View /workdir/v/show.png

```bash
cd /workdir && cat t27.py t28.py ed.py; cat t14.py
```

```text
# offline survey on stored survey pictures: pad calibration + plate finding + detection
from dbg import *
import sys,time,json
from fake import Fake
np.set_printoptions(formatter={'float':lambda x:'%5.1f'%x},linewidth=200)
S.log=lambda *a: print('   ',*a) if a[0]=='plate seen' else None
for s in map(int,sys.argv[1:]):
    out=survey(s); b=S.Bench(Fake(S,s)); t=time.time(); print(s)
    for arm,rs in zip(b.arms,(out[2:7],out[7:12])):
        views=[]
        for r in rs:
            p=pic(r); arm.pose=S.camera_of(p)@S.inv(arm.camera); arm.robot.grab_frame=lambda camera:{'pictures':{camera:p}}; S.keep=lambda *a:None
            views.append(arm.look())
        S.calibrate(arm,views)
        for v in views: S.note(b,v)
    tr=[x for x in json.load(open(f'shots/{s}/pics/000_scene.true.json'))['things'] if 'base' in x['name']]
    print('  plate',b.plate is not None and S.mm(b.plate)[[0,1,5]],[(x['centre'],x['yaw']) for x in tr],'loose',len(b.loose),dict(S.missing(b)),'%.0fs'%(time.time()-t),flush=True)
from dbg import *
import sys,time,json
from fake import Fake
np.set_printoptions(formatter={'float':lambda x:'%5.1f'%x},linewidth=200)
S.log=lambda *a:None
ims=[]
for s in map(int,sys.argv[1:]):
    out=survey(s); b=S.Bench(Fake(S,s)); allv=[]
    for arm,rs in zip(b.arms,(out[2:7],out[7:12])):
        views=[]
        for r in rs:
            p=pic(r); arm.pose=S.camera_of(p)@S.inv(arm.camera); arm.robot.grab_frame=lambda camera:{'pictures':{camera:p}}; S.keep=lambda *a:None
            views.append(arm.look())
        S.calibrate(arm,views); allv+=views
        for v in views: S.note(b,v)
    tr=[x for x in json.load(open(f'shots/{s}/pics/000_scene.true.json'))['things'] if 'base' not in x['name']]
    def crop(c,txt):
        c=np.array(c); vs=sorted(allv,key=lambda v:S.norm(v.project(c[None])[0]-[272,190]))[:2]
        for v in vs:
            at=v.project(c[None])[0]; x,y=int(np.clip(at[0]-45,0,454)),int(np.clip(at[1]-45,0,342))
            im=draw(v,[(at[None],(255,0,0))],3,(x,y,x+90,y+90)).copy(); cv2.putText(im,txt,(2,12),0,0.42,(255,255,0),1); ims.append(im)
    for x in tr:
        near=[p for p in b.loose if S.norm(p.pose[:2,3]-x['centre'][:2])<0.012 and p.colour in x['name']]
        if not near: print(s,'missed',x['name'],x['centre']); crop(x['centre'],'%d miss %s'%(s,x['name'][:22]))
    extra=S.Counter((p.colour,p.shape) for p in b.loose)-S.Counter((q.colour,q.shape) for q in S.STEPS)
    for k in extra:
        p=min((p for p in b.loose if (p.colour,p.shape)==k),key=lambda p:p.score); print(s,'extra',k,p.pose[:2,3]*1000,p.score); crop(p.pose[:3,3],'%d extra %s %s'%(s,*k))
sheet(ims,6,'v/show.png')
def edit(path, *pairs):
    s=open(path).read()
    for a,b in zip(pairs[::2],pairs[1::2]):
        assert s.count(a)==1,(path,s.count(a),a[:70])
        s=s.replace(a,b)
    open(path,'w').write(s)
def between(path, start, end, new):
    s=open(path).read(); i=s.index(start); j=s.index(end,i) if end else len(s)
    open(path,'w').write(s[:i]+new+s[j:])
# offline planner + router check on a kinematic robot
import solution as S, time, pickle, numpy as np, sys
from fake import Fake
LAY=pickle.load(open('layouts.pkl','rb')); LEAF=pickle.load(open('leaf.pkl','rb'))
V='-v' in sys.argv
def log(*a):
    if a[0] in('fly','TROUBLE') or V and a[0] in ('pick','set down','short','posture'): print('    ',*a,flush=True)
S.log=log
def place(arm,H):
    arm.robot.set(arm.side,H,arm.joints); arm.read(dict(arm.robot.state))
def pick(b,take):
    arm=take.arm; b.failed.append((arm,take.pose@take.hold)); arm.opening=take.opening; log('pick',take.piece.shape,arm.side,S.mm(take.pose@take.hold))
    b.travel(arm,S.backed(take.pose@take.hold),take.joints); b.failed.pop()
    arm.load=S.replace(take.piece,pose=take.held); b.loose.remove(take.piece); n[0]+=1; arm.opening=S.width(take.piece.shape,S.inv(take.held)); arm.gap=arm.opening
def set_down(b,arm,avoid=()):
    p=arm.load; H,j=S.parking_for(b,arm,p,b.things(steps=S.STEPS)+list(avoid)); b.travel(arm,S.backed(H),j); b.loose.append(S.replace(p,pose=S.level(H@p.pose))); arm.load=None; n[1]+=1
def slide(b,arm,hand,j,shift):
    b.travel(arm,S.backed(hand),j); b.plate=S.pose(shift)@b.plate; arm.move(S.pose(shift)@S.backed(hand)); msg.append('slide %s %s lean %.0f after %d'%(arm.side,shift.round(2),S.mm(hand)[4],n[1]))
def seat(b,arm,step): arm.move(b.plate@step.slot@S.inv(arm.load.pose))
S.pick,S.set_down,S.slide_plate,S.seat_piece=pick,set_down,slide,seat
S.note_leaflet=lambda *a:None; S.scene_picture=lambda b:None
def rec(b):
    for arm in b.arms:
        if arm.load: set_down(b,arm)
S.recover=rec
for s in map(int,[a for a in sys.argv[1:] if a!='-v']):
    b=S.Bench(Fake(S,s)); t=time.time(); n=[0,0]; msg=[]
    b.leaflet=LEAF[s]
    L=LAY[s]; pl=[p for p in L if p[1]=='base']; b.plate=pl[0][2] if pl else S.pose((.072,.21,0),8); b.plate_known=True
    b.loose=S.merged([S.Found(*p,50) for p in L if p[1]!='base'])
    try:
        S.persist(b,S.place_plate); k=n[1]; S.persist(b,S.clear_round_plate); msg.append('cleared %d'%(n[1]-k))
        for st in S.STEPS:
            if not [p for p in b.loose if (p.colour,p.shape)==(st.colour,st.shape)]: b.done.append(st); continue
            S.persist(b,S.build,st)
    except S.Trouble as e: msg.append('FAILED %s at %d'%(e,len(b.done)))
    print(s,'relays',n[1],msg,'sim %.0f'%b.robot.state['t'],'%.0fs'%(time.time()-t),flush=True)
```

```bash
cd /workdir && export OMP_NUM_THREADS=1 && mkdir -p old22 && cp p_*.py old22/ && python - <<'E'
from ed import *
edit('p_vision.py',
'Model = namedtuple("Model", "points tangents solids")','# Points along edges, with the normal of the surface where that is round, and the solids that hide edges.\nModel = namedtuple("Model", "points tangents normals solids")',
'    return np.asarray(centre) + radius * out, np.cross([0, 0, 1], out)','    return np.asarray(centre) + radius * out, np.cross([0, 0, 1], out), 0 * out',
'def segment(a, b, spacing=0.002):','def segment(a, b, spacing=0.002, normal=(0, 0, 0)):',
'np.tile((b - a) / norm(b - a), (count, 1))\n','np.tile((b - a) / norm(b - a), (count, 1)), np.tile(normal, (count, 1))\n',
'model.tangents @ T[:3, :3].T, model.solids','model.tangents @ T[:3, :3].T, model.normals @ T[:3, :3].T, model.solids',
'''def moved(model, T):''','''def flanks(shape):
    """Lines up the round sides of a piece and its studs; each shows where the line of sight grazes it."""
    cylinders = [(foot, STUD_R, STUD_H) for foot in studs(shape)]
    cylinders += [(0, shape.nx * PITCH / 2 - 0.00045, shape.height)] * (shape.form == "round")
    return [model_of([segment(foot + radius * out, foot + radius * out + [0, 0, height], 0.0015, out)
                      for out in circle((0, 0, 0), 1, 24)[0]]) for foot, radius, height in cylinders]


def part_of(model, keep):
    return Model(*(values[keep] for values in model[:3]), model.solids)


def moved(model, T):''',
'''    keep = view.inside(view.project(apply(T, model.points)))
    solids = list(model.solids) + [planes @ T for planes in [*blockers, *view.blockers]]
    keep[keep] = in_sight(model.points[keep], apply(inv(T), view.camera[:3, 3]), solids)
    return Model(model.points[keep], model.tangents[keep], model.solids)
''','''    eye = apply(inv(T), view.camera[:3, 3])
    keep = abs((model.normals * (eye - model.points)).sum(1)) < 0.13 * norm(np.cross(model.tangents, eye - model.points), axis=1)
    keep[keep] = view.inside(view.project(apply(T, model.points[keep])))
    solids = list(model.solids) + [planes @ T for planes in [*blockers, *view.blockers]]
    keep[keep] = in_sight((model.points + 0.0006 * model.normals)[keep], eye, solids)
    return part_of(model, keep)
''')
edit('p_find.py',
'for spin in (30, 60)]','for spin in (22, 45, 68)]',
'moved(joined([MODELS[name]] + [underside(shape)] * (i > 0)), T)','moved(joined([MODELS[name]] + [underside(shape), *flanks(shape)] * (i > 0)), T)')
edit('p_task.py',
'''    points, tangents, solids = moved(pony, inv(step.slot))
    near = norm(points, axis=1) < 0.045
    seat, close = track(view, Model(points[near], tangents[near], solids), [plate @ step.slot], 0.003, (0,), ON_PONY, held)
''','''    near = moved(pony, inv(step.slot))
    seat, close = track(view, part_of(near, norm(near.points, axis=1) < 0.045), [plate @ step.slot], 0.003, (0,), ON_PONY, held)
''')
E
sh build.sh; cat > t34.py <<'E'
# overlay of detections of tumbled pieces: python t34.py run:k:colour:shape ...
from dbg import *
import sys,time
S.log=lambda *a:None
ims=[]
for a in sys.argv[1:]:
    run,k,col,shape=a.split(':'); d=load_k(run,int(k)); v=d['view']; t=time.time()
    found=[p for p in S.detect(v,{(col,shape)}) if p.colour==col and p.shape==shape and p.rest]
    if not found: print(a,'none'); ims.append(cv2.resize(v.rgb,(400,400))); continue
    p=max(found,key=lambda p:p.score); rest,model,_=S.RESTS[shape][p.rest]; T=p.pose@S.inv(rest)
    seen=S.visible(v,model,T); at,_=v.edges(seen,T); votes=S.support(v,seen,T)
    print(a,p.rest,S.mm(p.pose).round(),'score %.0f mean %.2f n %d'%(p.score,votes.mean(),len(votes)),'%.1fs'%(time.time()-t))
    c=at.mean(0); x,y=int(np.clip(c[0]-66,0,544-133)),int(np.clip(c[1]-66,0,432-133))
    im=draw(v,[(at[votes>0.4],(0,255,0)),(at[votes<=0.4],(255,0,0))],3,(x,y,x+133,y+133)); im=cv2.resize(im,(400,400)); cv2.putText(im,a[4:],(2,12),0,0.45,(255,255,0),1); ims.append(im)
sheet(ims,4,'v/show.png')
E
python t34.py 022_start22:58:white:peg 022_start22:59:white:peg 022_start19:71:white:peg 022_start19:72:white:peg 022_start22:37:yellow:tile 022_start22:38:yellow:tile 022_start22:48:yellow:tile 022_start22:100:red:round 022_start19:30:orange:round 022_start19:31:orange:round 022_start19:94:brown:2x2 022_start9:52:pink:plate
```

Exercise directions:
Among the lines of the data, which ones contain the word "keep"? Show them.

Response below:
            p=pic(r); arm.pose=S.camera_of(p)@S.inv(arm.camera); arm.robot.grab_frame=lambda camera:{'pictures':{camera:p}}; S.keep=lambda *a:None
            p=pic(r); arm.pose=S.camera_of(p)@S.inv(arm.camera); arm.robot.grab_frame=lambda camera:{'pictures':{camera:p}}; S.keep=lambda *a:None
def part_of(model, keep):
    return Model(*(values[keep] for values in model[:3]), model.solids)
'''    keep = view.inside(view.project(apply(T, model.points)))
    keep[keep] = in_sight(model.points[keep], apply(inv(T), view.camera[:3, 3]), solids)
    return Model(model.points[keep], model.tangents[keep], model.solids)
    keep = abs((model.normals * (eye - model.points)).sum(1)) < 0.13 * norm(np.cross(model.tangents, eye - model.points), axis=1)
    keep[keep] = view.inside(view.project(apply(T, model.points[keep])))
    keep[keep] = in_sight((model.points + 0.0006 * model.normals)[keep], eye, solids)
    return part_of(model, keep)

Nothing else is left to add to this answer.